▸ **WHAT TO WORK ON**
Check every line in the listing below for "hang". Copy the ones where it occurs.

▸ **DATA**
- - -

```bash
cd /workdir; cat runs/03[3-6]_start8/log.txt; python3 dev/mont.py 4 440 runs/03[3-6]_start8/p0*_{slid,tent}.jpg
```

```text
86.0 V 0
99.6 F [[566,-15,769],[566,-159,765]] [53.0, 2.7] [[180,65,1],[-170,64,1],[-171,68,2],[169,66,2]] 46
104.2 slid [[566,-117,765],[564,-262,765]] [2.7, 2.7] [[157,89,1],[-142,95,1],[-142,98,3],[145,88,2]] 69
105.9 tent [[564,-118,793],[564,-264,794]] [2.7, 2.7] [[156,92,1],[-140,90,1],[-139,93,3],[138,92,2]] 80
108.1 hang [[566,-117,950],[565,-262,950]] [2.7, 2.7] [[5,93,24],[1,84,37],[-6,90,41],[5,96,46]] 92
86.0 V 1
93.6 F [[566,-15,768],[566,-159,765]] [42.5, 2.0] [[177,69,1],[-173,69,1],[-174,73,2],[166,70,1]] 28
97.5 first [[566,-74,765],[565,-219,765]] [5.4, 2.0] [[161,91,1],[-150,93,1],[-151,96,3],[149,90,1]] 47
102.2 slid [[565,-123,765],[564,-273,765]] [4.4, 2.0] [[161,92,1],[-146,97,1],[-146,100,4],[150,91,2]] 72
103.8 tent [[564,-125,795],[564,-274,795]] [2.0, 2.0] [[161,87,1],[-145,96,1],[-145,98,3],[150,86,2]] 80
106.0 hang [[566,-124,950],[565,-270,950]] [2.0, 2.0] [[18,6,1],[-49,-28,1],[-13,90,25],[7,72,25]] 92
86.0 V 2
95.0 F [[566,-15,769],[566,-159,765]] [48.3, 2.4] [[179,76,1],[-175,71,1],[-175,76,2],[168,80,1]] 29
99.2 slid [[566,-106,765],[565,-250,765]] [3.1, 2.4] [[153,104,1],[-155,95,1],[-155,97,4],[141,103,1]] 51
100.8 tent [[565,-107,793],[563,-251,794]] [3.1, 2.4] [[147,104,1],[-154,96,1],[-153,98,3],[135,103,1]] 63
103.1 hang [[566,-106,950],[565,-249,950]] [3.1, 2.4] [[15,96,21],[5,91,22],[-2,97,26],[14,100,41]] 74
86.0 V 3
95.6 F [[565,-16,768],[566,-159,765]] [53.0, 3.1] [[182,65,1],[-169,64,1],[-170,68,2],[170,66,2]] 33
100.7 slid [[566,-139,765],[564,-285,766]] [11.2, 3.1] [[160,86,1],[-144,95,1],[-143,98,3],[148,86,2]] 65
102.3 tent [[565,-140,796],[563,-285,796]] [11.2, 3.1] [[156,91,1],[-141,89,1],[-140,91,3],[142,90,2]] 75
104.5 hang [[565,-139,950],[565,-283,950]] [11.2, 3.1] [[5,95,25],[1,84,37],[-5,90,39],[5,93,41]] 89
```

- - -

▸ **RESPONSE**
108.1 hang [[566,-117,950],[565,-262,950]] [2.7, 2.7] [[5,93,24],[1,84,37],[-6,90,41],[5,96,46]] 92
106.0 hang [[566,-124,950],[565,-270,950]] [2.0, 2.0] [[18,6,1],[-49,-28,1],[-13,90,25],[7,72,25]] 92
103.1 hang [[566,-106,950],[565,-249,950]] [3.1, 2.4] [[15,96,21],[5,91,22],[-2,97,26],[14,100,41]] 74
104.5 hang [[565,-139,950],[565,-283,950]] [11.2, 3.1] [[5,95,25],[1,84,37],[-5,90,39],[5,93,41]] 89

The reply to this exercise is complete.